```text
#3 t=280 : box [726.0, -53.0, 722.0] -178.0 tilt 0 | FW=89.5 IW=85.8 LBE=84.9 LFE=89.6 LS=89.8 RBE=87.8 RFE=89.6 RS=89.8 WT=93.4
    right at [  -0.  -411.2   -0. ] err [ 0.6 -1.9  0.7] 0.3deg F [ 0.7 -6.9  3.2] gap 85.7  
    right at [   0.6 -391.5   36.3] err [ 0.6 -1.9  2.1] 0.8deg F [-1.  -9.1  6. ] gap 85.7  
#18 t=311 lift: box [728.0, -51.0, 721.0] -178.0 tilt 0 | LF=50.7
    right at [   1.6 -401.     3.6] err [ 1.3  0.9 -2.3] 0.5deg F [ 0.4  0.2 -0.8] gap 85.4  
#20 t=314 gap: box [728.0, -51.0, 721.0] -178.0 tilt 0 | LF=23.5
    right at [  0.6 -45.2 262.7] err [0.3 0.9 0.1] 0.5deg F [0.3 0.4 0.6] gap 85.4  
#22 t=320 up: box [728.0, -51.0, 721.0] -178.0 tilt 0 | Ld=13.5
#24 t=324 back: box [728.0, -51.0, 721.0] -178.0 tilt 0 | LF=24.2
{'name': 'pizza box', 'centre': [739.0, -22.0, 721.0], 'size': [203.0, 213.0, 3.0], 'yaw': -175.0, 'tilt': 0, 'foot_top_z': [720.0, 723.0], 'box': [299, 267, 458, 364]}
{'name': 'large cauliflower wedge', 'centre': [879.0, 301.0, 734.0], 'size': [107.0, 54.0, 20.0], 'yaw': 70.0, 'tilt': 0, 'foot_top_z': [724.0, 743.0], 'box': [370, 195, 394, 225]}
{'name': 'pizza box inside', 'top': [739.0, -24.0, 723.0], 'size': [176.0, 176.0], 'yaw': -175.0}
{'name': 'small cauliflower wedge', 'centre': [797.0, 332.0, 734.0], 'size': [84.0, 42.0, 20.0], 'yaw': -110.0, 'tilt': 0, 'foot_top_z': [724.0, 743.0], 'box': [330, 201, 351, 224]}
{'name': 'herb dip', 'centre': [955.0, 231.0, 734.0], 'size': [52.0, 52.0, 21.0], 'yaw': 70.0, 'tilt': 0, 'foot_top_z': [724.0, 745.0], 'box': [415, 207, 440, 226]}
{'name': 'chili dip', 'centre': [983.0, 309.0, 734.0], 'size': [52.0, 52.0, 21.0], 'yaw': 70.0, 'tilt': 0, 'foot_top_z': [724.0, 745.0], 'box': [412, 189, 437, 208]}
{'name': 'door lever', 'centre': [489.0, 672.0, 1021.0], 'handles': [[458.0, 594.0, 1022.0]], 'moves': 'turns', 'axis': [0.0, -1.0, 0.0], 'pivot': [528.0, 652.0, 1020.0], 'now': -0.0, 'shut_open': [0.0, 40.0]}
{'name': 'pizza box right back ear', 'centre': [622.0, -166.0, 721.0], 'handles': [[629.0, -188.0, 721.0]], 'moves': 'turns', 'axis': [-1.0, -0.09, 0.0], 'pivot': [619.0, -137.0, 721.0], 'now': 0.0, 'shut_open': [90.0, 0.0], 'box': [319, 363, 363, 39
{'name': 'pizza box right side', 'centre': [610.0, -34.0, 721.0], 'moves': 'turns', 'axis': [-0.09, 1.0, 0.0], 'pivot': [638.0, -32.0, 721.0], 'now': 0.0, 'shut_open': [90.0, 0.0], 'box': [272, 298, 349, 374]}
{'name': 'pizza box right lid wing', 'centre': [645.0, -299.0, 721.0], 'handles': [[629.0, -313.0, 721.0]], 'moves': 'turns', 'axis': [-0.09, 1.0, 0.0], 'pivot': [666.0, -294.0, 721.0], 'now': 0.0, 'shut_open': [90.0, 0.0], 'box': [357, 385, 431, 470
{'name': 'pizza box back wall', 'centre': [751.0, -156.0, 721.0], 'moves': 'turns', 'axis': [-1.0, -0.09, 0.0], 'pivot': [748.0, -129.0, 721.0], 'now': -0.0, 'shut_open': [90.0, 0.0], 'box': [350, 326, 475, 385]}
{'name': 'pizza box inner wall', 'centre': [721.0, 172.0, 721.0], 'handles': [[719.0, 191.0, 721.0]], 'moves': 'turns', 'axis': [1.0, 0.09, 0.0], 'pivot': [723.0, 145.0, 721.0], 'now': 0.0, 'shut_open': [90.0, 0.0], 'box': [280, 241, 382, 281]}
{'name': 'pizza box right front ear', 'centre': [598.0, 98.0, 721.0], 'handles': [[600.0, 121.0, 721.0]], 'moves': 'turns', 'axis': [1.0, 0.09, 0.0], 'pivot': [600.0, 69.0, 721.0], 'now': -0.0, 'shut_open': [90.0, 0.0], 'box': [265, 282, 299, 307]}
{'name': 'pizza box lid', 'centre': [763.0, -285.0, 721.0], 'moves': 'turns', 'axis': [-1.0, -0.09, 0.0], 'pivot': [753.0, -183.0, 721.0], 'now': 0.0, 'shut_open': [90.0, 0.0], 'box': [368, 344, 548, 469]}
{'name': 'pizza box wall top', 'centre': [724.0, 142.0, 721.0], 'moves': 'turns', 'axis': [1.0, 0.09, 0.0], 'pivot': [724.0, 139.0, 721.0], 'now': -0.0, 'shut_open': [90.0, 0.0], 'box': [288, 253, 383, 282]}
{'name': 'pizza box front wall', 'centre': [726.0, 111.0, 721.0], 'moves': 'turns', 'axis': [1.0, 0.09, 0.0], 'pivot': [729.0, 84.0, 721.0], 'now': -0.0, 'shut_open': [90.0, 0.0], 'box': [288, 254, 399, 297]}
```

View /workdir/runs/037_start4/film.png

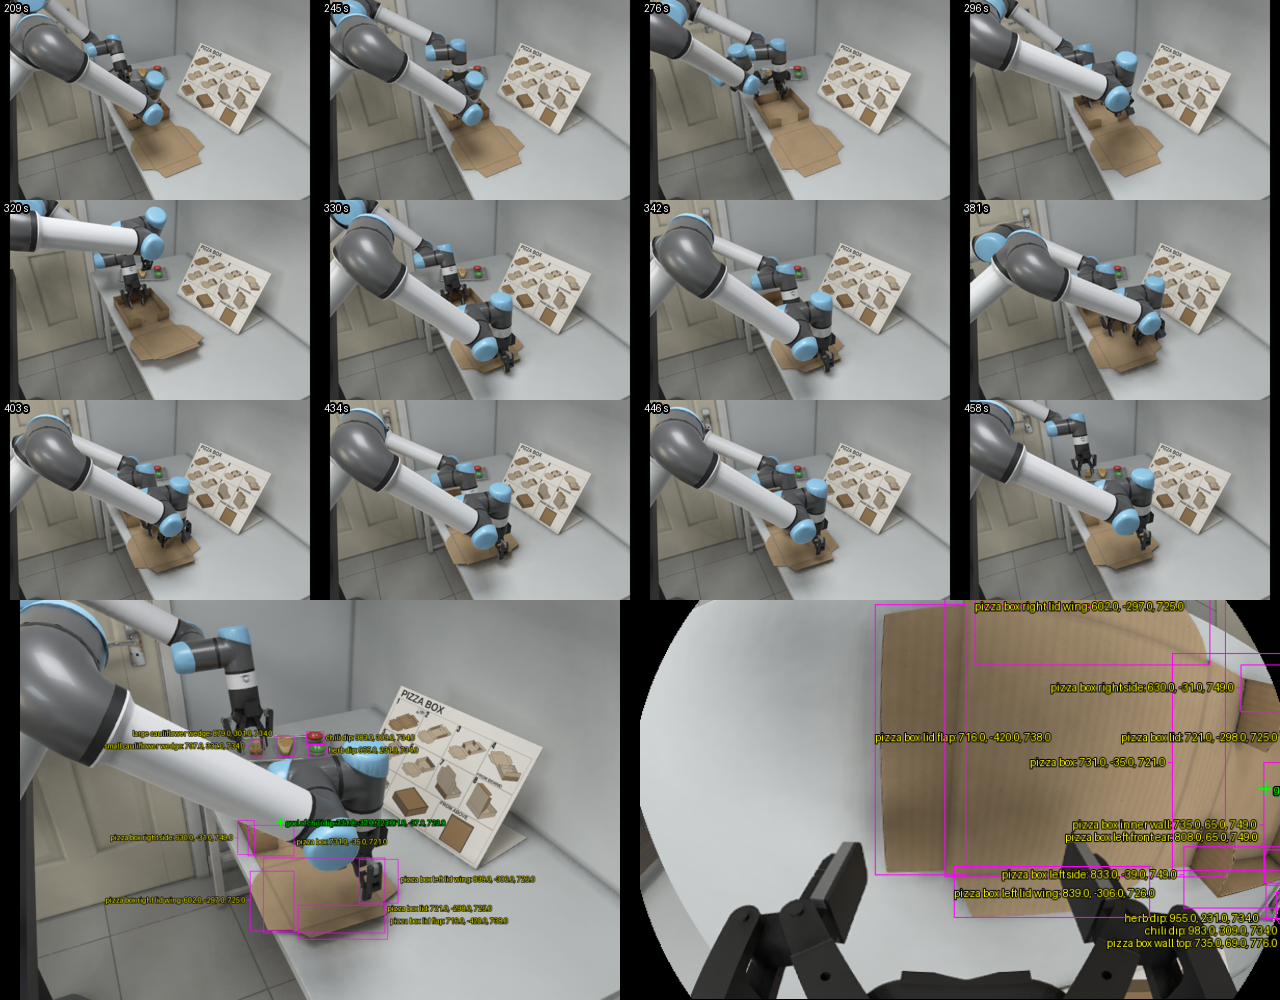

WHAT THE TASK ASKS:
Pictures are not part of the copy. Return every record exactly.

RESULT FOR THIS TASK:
```text
#3 t=280 : box [726.0, -53.0, 722.0] -178.0 tilt 0 | FW=89.5 IW=85.8 LBE=84.9 LFE=89.6 LS=89.8 RBE=87.8 RFE=89.6 RS=89.8 WT=93.4
    right at [  -0.  -411.2   -0. ] err [ 0.6 -1.9  0.7] 0.3deg F [ 0.7 -6.9  3.2] gap 85.7  
    right at [   0.6 -391.5   36.3] err [ 0.6 -1.9  2.1] 0.8deg F [-1.  -9.1  6. ] gap 85.7  
#18 t=311 lift: box [728.0, -51.0, 721.0] -178.0 tilt 0 | LF=50.7
    right at [   1.6 -401.     3.6] err [ 1.3  0.9 -2.3] 0.5deg F [ 0.4  0.2 -0.8] gap 85.4  
#20 t=314 gap: box [728.0, -51.0, 721.0] -178.0 tilt 0 | LF=23.5
    right at [  0.6 -45.2 262.7] err [0.3 0.9 0.1] 0.5deg F [0.3 0.4 0.6] gap 85.4  
#22 t=320 up: box [728.0, -51.0, 721.0] -178.0 tilt 0 | Ld=13.5
#24 t=324 back: box [728.0, -51.0, 721.0] -178.0 tilt 0 | LF=24.2
{'name': 'pizza box', 'centre': [739.0, -22.0, 721.0], 'size': [203.0, 213.0, 3.0], 'yaw': -175.0, 'tilt': 0, 'foot_top_z': [720.0, 723.0], 'box': [299, 267, 458, 364]}
{'name': 'large cauliflower wedge', 'centre': [879.0, 301.0, 734.0], 'size': [107.0, 54.0, 20.0], 'yaw': 70.0, 'tilt': 0, 'foot_top_z': [724.0, 743.0], 'box': [370, 195, 394, 225]}
{'name': 'pizza box inside', 'top': [739.0, -24.0, 723.0], 'size': [176.0, 176.0], 'yaw': -175.0}
{'name': 'small cauliflower wedge', 'centre': [797.0, 332.0, 734.0], 'size': [84.0, 42.0, 20.0], 'yaw': -110.0, 'tilt': 0, 'foot_top_z': [724.0, 743.0], 'box': [330, 201, 351, 224]}
{'name': 'herb dip', 'centre': [955.0, 231.0, 734.0], 'size': [52.0, 52.0, 21.0], 'yaw': 70.0, 'tilt': 0, 'foot_top_z': [724.0, 745.0], 'box': [415, 207, 440, 226]}
{'name': 'chili dip', 'centre': [983.0, 309.0, 734.0], 'size': [52.0, 52.0, 21.0], 'yaw': 70.0, 'tilt': 0, 'foot_top_z': [724.0, 745.0], 'box': [412, 189, 437, 208]}
{'name': 'door lever', 'centre': [489.0, 672.0, 1021.0], 'handles': [[458.0, 594.0, 1022.0]], 'moves': 'turns', 'axis': [0.0, -1.0, 0.0], 'pivot': [528.0, 652.0, 1020.0], 'now': -0.0, 'shut_open': [0.0, 40.0]}
{'name': 'pizza box right back ear', 'centre': [622.0, -166.0, 721.0], 'handles': [[629.0, -188.0, 721.0]], 'moves': 'turns', 'axis': [-1.0, -0.09, 0.0], 'pivot': [619.0, -137.0, 721.0], 'now': 0.0, 'shut_open': [90.0, 0.0], 'box': [319, 363, 363, 39
{'name': 'pizza box right side', 'centre': [610.0, -34.0, 721.0], 'moves': 'turns', 'axis': [-0.09, 1.0, 0.0], 'pivot': [638.0, -32.0, 721.0], 'now': 0.0, 'shut_open': [90.0, 0.0], 'box': [272, 298, 349, 374]}
{'name': 'pizza box right lid wing', 'centre': [645.0, -299.0, 721.0], 'handles': [[629.0, -313.0, 721.0]], 'moves': 'turns', 'axis': [-0.09, 1.0, 0.0], 'pivot': [666.0, -294.0, 721.0], 'now': 0.0, 'shut_open': [90.0, 0.0], 'box': [357, 385, 431, 470
{'name': 'pizza box back wall', 'centre': [751.0, -156.0, 721.0], 'moves': 'turns', 'axis': [-1.0, -0.09, 0.0], 'pivot': [748.0, -129.0, 721.0], 'now': -0.0, 'shut_open': [90.0, 0.0], 'box': [350, 326, 475, 385]}
{'name': 'pizza box inner wall', 'centre': [721.0, 172.0, 721.0], 'handles': [[719.0, 191.0, 721.0]], 'moves': 'turns', 'axis': [1.0, 0.09, 0.0], 'pivot': [723.0, 145.0, 721.0], 'now': 0.0, 'shut_open': [90.0, 0.0], 'box': [280, 241, 382, 281]}
{'name': 'pizza box right front ear', 'centre': [598.0, 98.0, 721.0], 'handles': [[600.0, 121.0, 721.0]], 'moves': 'turns', 'axis': [1.0, 0.09, 0.0], 'pivot': [600.0, 69.0, 721.0], 'now': -0.0, 'shut_open': [90.0, 0.0], 'box': [265, 282, 299, 307]}
{'name': 'pizza box lid', 'centre': [763.0, -285.0, 721.0], 'moves': 'turns', 'axis': [-1.0, -0.09, 0.0], 'pivot': [753.0, -183.0, 721.0], 'now': 0.0, 'shut_open': [90.0, 0.0], 'box': [368, 344, 548, 469]}
{'name': 'pizza box wall top', 'centre': [724.0, 142.0, 721.0], 'moves': 'turns', 'axis': [1.0, 0.09, 0.0], 'pivot': [724.0, 139.0, 721.0], 'now': -0.0, 'shut_open': [90.0, 0.0], 'box': [288, 253, 383, 282]}
{'name': 'pizza box front wall', 'centre': [726.0, 111.0, 721.0], 'moves': 'turns', 'axis': [1.0, 0.09, 0.0], 'pivot': [729.0, 84.0, 721.0], 'now': -0.0, 'shut_open': [90.0, 0.0], 'box': [288, 254, 399, 297]}
```

View /workdir/runs/037_start4/film.png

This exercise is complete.